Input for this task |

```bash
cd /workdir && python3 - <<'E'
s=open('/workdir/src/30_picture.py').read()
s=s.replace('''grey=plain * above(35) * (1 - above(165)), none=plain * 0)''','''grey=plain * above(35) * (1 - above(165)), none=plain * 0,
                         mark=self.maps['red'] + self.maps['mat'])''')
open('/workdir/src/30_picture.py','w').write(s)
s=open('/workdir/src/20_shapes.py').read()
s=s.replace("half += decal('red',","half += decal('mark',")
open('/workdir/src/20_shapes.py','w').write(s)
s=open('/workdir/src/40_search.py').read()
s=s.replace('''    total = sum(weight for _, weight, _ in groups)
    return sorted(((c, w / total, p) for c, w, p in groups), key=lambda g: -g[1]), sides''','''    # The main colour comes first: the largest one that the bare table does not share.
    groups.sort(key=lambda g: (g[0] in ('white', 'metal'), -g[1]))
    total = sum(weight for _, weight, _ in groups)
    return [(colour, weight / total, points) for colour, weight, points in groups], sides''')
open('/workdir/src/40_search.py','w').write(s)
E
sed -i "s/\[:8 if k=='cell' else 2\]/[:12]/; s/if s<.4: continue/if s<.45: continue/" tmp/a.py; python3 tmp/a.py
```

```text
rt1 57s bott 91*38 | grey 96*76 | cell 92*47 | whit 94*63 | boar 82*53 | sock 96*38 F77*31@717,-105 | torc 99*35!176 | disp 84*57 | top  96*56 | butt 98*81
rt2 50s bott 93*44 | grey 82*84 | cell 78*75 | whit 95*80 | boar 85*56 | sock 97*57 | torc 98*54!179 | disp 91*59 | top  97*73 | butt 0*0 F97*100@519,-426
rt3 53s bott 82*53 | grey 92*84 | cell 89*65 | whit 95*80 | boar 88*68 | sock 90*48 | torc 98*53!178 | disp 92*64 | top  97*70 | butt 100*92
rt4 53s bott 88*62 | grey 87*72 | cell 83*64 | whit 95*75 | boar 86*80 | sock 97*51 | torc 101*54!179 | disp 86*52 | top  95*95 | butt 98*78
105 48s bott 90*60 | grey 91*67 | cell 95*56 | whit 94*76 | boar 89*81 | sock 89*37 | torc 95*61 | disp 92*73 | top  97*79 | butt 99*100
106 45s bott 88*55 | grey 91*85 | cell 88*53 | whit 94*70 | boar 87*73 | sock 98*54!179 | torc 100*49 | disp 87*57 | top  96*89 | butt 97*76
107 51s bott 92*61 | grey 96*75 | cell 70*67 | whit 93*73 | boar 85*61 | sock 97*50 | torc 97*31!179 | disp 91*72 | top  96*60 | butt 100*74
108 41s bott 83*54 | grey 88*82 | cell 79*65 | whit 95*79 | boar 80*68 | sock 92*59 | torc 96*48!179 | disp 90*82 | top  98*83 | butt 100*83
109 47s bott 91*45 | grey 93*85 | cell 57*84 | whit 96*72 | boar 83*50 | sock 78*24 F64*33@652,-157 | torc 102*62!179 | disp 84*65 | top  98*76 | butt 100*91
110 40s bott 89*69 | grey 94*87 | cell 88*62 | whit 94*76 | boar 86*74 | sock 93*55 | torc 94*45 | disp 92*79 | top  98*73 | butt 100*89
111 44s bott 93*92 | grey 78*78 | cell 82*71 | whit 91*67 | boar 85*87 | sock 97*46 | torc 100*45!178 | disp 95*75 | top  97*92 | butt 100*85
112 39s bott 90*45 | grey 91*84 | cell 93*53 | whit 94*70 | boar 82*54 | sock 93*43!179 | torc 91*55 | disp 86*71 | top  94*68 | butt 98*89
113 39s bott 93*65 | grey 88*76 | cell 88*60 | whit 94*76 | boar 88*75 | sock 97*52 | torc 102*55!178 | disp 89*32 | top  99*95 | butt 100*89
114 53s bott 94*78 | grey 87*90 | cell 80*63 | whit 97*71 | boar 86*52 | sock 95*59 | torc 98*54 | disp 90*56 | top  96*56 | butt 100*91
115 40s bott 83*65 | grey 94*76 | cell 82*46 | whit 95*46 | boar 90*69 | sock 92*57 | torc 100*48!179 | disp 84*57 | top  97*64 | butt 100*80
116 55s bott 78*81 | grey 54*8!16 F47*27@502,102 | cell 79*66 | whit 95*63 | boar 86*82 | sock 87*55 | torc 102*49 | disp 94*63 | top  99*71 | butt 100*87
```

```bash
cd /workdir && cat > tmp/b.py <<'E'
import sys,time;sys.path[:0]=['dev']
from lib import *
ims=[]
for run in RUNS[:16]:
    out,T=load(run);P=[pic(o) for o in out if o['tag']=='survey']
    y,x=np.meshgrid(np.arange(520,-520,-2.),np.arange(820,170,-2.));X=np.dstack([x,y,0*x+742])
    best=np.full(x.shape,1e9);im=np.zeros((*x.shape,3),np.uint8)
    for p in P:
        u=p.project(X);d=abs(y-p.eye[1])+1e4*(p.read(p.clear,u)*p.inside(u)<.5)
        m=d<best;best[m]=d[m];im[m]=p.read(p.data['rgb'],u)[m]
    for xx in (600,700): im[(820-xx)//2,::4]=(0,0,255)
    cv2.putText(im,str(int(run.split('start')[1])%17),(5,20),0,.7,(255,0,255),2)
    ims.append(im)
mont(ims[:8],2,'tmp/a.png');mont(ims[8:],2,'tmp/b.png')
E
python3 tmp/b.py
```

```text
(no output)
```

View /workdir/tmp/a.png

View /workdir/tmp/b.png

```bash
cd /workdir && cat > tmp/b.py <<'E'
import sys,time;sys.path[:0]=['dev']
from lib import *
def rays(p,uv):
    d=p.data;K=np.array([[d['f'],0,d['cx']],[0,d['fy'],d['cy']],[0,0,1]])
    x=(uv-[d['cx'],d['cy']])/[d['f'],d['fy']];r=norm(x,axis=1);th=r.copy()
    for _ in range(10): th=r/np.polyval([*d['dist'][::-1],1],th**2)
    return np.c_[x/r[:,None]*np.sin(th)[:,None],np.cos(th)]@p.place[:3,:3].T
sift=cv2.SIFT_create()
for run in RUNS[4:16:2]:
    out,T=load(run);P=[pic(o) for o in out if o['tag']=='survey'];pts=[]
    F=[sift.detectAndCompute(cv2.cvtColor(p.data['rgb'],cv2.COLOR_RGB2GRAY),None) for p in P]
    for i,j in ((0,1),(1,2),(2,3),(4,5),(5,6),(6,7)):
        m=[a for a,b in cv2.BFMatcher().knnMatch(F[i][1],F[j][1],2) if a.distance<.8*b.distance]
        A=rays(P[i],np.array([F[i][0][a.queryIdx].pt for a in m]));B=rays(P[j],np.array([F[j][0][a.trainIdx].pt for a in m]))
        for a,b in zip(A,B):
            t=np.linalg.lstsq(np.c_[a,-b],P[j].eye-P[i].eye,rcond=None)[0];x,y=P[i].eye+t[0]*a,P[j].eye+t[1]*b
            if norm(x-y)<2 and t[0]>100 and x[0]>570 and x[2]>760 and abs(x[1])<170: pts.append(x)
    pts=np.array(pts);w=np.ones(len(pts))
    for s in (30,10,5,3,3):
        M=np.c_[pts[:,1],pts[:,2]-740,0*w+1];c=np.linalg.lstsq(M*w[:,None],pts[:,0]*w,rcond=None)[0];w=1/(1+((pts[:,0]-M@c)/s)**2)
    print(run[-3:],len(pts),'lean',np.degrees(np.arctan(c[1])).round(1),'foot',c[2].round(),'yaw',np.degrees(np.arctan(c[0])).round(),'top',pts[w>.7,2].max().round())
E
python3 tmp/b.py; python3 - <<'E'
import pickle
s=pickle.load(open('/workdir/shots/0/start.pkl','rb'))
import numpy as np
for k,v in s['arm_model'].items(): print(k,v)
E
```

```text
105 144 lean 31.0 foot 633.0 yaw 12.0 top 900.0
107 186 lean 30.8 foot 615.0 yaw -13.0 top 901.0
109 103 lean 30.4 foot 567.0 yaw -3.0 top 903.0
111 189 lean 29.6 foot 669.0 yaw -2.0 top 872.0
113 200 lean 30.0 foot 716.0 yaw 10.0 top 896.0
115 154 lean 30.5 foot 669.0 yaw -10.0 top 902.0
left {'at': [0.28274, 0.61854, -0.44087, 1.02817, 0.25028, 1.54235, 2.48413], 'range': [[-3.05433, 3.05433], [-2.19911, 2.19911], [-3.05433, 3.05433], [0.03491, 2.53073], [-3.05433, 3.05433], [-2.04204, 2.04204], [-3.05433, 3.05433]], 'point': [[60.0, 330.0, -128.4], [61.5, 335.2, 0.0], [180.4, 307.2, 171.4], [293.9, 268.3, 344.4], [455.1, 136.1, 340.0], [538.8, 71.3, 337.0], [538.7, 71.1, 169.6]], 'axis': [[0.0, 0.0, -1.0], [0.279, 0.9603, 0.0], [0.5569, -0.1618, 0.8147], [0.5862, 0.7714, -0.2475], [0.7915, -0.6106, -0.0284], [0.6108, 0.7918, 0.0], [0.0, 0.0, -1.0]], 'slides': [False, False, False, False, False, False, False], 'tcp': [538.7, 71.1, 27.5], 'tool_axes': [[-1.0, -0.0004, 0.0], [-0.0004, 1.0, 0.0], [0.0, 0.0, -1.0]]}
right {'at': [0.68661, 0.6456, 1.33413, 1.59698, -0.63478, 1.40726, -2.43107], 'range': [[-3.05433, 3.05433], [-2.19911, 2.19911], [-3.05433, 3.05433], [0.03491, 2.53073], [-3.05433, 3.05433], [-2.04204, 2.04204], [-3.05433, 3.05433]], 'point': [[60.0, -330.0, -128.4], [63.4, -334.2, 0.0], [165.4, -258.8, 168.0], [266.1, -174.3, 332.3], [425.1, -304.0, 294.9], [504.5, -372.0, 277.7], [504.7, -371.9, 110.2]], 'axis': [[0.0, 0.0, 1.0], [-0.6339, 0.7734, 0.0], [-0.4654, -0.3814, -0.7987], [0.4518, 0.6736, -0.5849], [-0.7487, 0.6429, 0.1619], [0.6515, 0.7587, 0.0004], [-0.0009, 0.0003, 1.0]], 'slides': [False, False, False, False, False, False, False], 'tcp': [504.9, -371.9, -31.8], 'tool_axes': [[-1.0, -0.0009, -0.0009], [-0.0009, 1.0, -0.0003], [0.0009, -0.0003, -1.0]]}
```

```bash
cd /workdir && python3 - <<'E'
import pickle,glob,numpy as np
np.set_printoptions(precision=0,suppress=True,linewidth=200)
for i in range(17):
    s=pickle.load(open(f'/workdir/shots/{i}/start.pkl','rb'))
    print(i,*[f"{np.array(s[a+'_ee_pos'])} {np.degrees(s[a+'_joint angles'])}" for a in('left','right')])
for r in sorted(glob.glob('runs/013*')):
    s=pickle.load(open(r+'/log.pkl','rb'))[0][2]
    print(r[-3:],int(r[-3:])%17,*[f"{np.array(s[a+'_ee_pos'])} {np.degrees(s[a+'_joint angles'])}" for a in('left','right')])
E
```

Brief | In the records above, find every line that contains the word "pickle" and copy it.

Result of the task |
import pickle
s=pickle.load(open('/workdir/shots/0/start.pkl','rb'))
import pickle,glob,numpy as np
    s=pickle.load(open(f'/workdir/shots/{i}/start.pkl','rb'))
    s=pickle.load(open(r+'/log.pkl','rb'))[0][2]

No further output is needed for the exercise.